第9話 過去
校長室というのは何度来ても慣れない。職員室とはまた違った緊張感。無意識に背筋を伸ばしてしまう自分がいる。柚葉の担任であり四年生の学年主任の佐(さ)羽田(わだ)先生と校長と話をしてきたが、二人とも初めて話すだけあってかなり緊張してしまった。佐羽田先生、美人だったなあ。しかも巨乳だし。
「また会いてえな」
その時はぜひデートにでも。っていかんいかん。何変な妄想してんだよ俺。デートがきっかけで散々な目にあったばかりじゃないか。昨日の今日でもう忘れたのか。
「って、あれ」
時刻は午後三時。ここではもう掃除の時間だというのに、近くの教室から授業をしている先生の声が聞こえる。国語の時間だろうか。女の子が教科書を音読しているみたいだ。
なんとなく、俺はその教室に近づいてみた。後ろのドアからそっと中を覗く。教師を目指しているわけだし、見学も兼ねて……。
「え……」
そこで授業を受けていたのは意外な人物だった。というより、俺が知っている人物。
「桃音……?」
彼女が一人、先生と一対一で授業を受けていた。なんで桃音がここにいるんだ。他に生徒は見当たらないし。もしかして、ここの小学校って三年生は桃音一人しか存在しないのか……! いやいやそんなわけ。どっかのギャグ漫画か! 去年の教育実習で二年生のクラスに見学に行った時、ちゃんと三十人くらいいたし。桃音以外退学したなんてことはありえないし。
「あ……」
俺の声に気づいた桃音が、教科書を音読するのをやめてこちらを振り向いた。いつも通り眠たそうな目で、俺の方を見つめる。
「カブ……」
黒板に板書していた先生も、桃音の違和感に気づいて振り返る。「まあ」と驚いた声を上げて、チョークを置いた。
「あ、すいません」
俺は慌てて教室から後ずさった。バレてしまった。怒られる。今度は小学生の教室を盗撮する不審者としてみんなから罵られてしまう。逃げないと。
「待って!」
「はいっ!」
しまった。反射的に返事をしてしまった。今ならまだ誤魔化せそうだったのに。
「ごめんなさい、ごめんなさい。盗撮なんてしてません! 俺はただ見学をしようと―—」
恐る恐る目を開ける。きっとさっきの先生が角を立てて仁王立ちしていることだろう。
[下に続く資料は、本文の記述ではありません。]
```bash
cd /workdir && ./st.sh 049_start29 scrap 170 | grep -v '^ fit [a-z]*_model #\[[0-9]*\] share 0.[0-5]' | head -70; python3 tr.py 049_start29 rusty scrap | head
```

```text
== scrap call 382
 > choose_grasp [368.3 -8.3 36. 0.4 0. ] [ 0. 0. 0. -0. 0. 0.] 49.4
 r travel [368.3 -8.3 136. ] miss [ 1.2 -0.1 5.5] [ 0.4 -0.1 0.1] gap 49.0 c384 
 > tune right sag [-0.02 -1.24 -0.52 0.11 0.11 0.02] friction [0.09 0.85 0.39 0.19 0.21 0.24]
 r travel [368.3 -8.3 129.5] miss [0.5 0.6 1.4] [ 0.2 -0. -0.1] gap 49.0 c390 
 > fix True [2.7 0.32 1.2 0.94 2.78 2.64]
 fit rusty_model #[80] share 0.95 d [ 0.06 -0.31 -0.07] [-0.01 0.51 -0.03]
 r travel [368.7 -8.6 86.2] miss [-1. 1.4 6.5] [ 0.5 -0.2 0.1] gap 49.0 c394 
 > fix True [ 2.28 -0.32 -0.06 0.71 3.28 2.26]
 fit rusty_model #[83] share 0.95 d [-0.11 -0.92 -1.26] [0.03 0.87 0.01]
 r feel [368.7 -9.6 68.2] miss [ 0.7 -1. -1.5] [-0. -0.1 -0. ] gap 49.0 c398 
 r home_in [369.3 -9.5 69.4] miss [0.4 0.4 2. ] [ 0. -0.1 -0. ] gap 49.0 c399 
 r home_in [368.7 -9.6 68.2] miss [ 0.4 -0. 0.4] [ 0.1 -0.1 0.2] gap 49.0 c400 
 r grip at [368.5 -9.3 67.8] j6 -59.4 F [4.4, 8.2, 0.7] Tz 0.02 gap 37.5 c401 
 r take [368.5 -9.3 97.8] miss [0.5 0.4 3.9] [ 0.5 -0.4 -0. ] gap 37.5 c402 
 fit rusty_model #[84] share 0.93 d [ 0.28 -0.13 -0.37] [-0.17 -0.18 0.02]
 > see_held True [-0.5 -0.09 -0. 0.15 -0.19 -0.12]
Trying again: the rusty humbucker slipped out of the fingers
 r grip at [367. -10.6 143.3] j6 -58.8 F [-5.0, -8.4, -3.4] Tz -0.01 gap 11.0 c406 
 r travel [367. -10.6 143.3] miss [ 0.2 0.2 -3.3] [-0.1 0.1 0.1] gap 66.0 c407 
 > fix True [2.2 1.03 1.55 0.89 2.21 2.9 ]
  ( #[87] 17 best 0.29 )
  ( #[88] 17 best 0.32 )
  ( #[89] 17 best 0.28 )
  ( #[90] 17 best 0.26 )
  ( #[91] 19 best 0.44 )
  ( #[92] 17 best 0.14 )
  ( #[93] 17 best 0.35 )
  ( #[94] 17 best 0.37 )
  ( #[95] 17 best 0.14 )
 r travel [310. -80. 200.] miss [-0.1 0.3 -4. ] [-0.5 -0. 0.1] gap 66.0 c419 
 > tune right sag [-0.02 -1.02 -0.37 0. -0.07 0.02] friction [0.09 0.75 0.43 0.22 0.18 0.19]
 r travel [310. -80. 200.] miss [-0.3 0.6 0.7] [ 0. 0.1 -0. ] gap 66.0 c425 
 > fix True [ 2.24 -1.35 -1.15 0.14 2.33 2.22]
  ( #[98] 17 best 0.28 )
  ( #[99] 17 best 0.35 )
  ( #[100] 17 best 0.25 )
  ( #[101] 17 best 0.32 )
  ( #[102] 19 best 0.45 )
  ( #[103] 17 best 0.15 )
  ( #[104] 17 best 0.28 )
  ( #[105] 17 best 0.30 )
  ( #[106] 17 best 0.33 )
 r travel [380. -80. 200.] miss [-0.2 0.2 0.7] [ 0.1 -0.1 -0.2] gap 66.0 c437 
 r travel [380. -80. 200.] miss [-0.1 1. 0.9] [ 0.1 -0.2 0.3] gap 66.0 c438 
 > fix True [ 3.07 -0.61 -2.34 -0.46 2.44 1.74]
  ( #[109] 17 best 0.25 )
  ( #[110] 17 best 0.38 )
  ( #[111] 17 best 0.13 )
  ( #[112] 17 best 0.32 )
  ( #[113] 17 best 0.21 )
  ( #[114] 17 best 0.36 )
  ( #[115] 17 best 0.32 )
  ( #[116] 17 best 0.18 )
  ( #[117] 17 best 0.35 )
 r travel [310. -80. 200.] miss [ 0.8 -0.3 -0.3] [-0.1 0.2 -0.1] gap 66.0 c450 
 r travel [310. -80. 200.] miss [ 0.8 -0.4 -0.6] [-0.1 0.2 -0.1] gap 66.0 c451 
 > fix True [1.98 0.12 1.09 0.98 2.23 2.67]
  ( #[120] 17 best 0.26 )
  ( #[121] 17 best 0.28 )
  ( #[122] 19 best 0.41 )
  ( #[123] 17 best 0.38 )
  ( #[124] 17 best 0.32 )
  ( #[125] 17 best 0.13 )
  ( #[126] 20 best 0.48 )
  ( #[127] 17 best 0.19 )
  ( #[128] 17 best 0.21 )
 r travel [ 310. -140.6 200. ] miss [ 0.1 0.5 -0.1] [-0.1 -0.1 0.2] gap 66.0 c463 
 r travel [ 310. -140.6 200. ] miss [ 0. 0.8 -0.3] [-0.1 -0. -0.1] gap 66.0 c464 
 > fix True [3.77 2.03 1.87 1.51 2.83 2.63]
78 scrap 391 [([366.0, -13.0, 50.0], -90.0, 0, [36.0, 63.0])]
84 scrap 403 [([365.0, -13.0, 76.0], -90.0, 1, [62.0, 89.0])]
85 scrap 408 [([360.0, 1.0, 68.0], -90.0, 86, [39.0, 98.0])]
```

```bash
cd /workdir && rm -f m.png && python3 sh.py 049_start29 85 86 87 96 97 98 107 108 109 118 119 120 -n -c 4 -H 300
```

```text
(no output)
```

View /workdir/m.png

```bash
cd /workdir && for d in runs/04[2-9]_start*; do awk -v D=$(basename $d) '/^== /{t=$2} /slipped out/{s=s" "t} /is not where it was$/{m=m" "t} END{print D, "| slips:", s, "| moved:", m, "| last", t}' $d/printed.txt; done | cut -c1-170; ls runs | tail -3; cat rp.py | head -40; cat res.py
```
だって、俺この小学校で不審者として知れ渡っているって聞いたし。佐羽田先生も、俺の事をよく思っていない先生は少なからずいるって言ってたし。
「って、桃音!」
前を見ると、そこにいたのは先生、ではなく桃音だった。いつになく目を見開いて、驚いた表情で。
「……なんでここに……いるの」
後ろの方で、俺たちの様子を見守る先生の姿が見えた。不安そうな表情を浮かべているが、別に不審者を見ているような目ではない。今まで散々変態扱いされてきたから分かる。温厚そうな先生で、良かった。
◆◆◆
「特別教室?」
夕方、寮までの道を桃音と二人で歩く。そろそろ日が沈み始める頃。公園の前を通ると、男子小学生たちがサッカーをして遊んでいた。一番背の高い、赤い半袖の子がドリブルをしながら、次々に周りの子を追い越していく。多分サッカー経験者かな。俺にもあんな頃があったな。懐かしい。
「うん……黙ってて……ごめん」
俺は桃音の歩くペースに合わせてゆっくりと歩を進めた。彼女のランドセルに付いたうさぎのぬいぐるみが、一歩進むたびにゆらゆらと揺れる。
「謝ることじゃねえよ。まあびっくりはしたけど……」
どうりで午後授業はおかしいと思った。これでようやく納得がいく。でも、なんで特別教室通いなどしているのだろう。確かに桃音は大人しい性格をしているが、学校へ通えなくなるほどクラスになじめないわけでもなかろう。寮でも孤立しているわけではないし。
「……いじめ……られて……」
「……」
「学校……嫌いなの……」
そんな言葉が呟かれた。桃音の表情は変わらない。ずっと真っすぐを見つめている。少し瞼の下がった眠たそうな目で。俺に視線を向けることはなく。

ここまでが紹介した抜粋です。